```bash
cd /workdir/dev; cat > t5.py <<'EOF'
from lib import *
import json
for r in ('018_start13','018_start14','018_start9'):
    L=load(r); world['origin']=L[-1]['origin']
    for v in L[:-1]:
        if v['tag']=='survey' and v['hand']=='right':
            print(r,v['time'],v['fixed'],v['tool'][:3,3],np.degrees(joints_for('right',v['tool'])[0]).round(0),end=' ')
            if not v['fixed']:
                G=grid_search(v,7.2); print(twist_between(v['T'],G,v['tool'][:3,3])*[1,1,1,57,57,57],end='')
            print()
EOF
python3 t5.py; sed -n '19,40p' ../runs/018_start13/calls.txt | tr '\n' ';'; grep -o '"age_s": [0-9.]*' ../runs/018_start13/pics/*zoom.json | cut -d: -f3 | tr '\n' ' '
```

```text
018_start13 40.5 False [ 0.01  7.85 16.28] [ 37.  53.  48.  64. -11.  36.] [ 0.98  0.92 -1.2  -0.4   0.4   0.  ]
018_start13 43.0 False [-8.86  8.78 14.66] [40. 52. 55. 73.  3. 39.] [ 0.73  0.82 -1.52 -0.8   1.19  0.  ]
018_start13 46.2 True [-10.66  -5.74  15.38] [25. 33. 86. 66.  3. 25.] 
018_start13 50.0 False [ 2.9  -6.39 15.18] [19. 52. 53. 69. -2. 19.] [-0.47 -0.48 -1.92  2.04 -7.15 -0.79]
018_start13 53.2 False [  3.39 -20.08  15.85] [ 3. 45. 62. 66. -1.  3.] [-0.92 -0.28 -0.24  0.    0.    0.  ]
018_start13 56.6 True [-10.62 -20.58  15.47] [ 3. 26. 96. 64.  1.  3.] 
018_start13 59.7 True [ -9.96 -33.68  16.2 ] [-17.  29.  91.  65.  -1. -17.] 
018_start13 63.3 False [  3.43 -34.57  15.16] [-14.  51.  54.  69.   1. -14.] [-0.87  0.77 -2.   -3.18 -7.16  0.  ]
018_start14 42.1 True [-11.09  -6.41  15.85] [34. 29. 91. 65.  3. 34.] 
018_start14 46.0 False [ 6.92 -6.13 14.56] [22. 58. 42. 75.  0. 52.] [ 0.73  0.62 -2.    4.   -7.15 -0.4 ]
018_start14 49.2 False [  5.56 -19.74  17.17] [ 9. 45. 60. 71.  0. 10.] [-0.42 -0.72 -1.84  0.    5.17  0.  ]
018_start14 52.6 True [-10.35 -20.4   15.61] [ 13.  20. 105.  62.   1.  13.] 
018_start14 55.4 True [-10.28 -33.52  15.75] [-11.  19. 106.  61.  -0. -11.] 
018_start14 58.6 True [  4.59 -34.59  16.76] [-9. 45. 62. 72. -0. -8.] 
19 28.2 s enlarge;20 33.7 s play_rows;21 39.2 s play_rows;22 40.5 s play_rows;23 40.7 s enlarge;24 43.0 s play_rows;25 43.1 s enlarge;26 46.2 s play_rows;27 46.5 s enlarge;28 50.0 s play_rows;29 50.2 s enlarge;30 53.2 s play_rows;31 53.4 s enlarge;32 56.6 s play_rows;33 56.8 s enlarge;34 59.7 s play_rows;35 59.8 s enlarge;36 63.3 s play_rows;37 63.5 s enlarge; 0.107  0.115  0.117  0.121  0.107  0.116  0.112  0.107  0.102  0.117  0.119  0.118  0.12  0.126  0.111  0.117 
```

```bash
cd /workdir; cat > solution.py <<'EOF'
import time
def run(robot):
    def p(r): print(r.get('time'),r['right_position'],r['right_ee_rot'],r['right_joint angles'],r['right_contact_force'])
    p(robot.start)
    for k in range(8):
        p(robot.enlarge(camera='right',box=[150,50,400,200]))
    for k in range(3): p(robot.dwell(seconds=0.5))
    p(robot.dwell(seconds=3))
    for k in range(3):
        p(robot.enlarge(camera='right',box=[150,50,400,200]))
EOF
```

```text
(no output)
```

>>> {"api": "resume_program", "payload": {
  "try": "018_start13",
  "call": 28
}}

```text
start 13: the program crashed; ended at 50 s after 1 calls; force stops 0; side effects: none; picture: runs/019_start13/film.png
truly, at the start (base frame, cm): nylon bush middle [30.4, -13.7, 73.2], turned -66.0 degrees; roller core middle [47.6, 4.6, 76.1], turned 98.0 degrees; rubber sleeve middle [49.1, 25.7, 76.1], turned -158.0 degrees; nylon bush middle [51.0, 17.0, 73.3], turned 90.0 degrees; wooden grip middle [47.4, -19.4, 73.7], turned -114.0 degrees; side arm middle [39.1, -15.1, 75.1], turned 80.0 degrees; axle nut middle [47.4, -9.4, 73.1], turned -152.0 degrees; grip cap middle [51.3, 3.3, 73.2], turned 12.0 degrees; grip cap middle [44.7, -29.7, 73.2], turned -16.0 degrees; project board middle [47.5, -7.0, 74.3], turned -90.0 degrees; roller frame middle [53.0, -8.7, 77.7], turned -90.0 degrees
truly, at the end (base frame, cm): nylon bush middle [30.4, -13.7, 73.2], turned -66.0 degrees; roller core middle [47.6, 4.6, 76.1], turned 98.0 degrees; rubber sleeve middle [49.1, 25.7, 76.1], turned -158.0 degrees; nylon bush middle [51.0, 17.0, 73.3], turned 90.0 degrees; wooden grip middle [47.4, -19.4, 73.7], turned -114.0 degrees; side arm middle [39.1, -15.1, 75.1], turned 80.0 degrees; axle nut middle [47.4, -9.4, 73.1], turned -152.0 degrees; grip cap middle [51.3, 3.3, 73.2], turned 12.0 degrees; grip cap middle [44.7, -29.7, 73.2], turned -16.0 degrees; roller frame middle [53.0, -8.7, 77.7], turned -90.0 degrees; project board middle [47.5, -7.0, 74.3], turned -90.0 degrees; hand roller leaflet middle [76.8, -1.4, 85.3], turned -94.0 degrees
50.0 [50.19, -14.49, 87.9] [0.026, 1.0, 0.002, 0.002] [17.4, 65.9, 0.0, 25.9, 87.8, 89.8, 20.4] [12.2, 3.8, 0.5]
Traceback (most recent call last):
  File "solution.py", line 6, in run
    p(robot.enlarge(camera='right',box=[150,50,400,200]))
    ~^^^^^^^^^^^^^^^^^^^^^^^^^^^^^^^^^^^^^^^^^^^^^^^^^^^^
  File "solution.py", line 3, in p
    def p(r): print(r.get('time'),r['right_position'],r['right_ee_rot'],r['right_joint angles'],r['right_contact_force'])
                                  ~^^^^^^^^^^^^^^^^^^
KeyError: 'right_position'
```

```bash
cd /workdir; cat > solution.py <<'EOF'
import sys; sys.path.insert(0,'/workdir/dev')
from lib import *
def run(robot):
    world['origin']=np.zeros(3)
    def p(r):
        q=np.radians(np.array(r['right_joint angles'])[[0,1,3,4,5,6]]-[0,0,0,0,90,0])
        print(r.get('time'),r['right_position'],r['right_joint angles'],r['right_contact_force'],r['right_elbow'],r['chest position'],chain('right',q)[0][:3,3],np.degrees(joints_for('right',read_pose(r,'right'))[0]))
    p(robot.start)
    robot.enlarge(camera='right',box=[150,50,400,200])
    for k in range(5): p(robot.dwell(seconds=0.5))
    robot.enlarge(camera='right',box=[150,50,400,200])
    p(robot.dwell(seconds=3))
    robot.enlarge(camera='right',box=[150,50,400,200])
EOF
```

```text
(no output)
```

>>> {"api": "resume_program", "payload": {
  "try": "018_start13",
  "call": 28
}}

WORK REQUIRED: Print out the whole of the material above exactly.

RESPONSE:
```bash
cd /workdir/dev; cat > t5.py <<'EOF'
from lib import *
import json
for r in ('018_start13','018_start14','018_start9'):
    L=load(r); world['origin']=L[-1]['origin']
    for v in L[:-1]:
        if v['tag']=='survey' and v['hand']=='right':
            print(r,v['time'],v['fixed'],v['tool'][:3,3],np.degrees(joints_for('right',v['tool'])[0]).round(0),end=' ')
            if not v['fixed']:
                G=grid_search(v,7.2); print(twist_between(v['T'],G,v['tool'][:3,3])*[1,1,1,57,57,57],end='')
            print()
EOF
python3 t5.py; sed -n '19,40p' ../runs/018_start13/calls.txt | tr '\n' ';'; grep -o '"age_s": [0-9.]*' ../runs/018_start13/pics/*zoom.json | cut -d: -f3 | tr '\n' ' '
```

```text
018_start13 40.5 False [ 0.01  7.85 16.28] [ 37.  53.  48.  64. -11.  36.] [ 0.98  0.92 -1.2  -0.4   0.4   0.  ]
018_start13 43.0 False [-8.86  8.78 14.66] [40. 52. 55. 73.  3. 39.] [ 0.73  0.82 -1.52 -0.8   1.19  0.  ]
018_start13 46.2 True [-10.66  -5.74  15.38] [25. 33. 86. 66.  3. 25.] 
018_start13 50.0 False [ 2.9  -6.39 15.18] [19. 52. 53. 69. -2. 19.] [-0.47 -0.48 -1.92  2.04 -7.15 -0.79]
018_start13 53.2 False [  3.39 -20.08  15.85] [ 3. 45. 62. 66. -1.  3.] [-0.92 -0.28 -0.24  0.    0.    0.  ]
018_start13 56.6 True [-10.62 -20.58  15.47] [ 3. 26. 96. 64.  1.  3.] 
018_start13 59.7 True [ -9.96 -33.68  16.2 ] [-17.  29.  91.  65.  -1. -17.] 
018_start13 63.3 False [  3.43 -34.57  15.16] [-14.  51.  54.  69.   1. -14.] [-0.87  0.77 -2.   -3.18 -7.16  0.  ]
018_start14 42.1 True [-11.09  -6.41  15.85] [34. 29. 91. 65.  3. 34.] 
018_start14 46.0 False [ 6.92 -6.13 14.56] [22. 58. 42. 75.  0. 52.] [ 0.73  0.62 -2.    4.   -7.15 -0.4 ]
018_start14 49.2 False [  5.56 -19.74  17.17] [ 9. 45. 60. 71.  0. 10.] [-0.42 -0.72 -1.84  0.    5.17  0.  ]
018_start14 52.6 True [-10.35 -20.4   15.61] [ 13.  20. 105.  62.   1.  13.] 
018_start14 55.4 True [-10.28 -33.52  15.75] [-11.  19. 106.  61.  -0. -11.] 
018_start14 58.6 True [  4.59 -34.59  16.76] [-9. 45. 62. 72. -0. -8.] 
19 28.2 s enlarge;20 33.7 s play_rows;21 39.2 s play_rows;22 40.5 s play_rows;23 40.7 s enlarge;24 43.0 s play_rows;25 43.1 s enlarge;26 46.2 s play_rows;27 46.5 s enlarge;28 50.0 s play_rows;29 50.2 s enlarge;30 53.2 s play_rows;31 53.4 s enlarge;32 56.6 s play_rows;33 56.8 s enlarge;34 59.7 s play_rows;35 59.8 s enlarge;36 63.3 s play_rows;37 63.5 s enlarge; 0.107  0.115  0.117  0.121  0.107  0.116  0.112  0.107  0.102  0.117  0.119  0.118  0.12  0.126  0.111  0.117 
```

```bash
cd /workdir; cat > solution.py <<'EOF'
import time
def run(robot):
    def p(r): print(r.get('time'),r['right_position'],r['right_ee_rot'],r['right_joint angles'],r['right_contact_force'])
    p(robot.start)
    for k in range(8):
        p(robot.enlarge(camera='right',box=[150,50,400,200]))
    for k in range(3): p(robot.dwell(seconds=0.5))
    p(robot.dwell(seconds=3))
    for k in range(3):
        p(robot.enlarge(camera='right',box=[150,50,400,200]))
EOF
```

```text
(no output)
```

>>> {"api": "resume_program", "payload": {
  "try": "018_start13",
  "call": 28
}}

```text
start 13: the program crashed; ended at 50 s after 1 calls; force stops 0; side effects: none; picture: runs/019_start13/film.png
truly, at the start (base frame, cm): nylon bush middle [30.4, -13.7, 73.2], turned -66.0 degrees; roller core middle [47.6, 4.6, 76.1], turned 98.0 degrees; rubber sleeve middle [49.1, 25.7, 76.1], turned -158.0 degrees; nylon bush middle [51.0, 17.0, 73.3], turned 90.0 degrees; wooden grip middle [47.4, -19.4, 73.7], turned -114.0 degrees; side arm middle [39.1, -15.1, 75.1], turned 80.0 degrees; axle nut middle [47.4, -9.4, 73.1], turned -152.0 degrees; grip cap middle [51.3, 3.3, 73.2], turned 12.0 degrees; grip cap middle [44.7, -29.7, 73.2], turned -16.0 degrees; project board middle [47.5, -7.0, 74.3], turned -90.0 degrees; roller frame middle [53.0, -8.7, 77.7], turned -90.0 degrees
truly, at the end (base frame, cm): nylon bush middle [30.4, -13.7, 73.2], turned -66.0 degrees; roller core middle [47.6, 4.6, 76.1], turned 98.0 degrees; rubber sleeve middle [49.1, 25.7, 76.1], turned -158.0 degrees; nylon bush middle [51.0, 17.0, 73.3], turned 90.0 degrees; wooden grip middle [47.4, -19.4, 73.7], turned -114.0 degrees; side arm middle [39.1, -15.1, 75.1], turned 80.0 degrees; axle nut middle [47.4, -9.4, 73.1], turned -152.0 degrees; grip cap middle [51.3, 3.3, 73.2], turned 12.0 degrees; grip cap middle [44.7, -29.7, 73.2], turned -16.0 degrees; roller frame middle [53.0, -8.7, 77.7], turned -90.0 degrees; project board middle [47.5, -7.0, 74.3], turned -90.0 degrees; hand roller leaflet middle [76.8, -1.4, 85.3], turned -94.0 degrees
50.0 [50.19, -14.49, 87.9] [0.026, 1.0, 0.002, 0.002] [17.4, 65.9, 0.0, 25.9, 87.8, 89.8, 20.4] [12.2, 3.8, 0.5]
Traceback (most recent call last):
  File "solution.py", line 6, in run
    p(robot.enlarge(camera='right',box=[150,50,400,200]))
    ~^^^^^^^^^^^^^^^^^^^^^^^^^^^^^^^^^^^^^^^^^^^^^^^^^^^^
  File "solution.py", line 3, in p
    def p(r): print(r.get('time'),r['right_position'],r['right_ee_rot'],r['right_joint angles'],r['right_contact_force'])
                                  ~^^^^^^^^^^^^^^^^^^
KeyError: 'right_position'
```

```bash
cd /workdir; cat > solution.py <<'EOF'
import sys; sys.path.insert(0,'/workdir/dev')
from lib import *
def run(robot):
    world['origin']=np.zeros(3)
    def p(r):
        q=np.radians(np.array(r['right_joint angles'])[[0,1,3,4,5,6]]-[0,0,0,0,90,0])
        print(r.get('time'),r['right_position'],r['right_joint angles'],r['right_contact_force'],r['right_elbow'],r['chest position'],chain('right',q)[0][:3,3],np.degrees(joints_for('right',read_pose(r,'right'))[0]))
    p(robot.start)
    robot.enlarge(camera='right',box=[150,50,400,200])
    for k in range(5): p(robot.dwell(seconds=0.5))
    robot.enlarge(camera='right',box=[150,50,400,200])
    p(robot.dwell(seconds=3))
    robot.enlarge(camera='right',box=[150,50,400,200])
EOF
```

```text
(no output)
```

>>> {"api": "resume_program", "payload": {
  "try": "018_start13",
  "call": 28
}}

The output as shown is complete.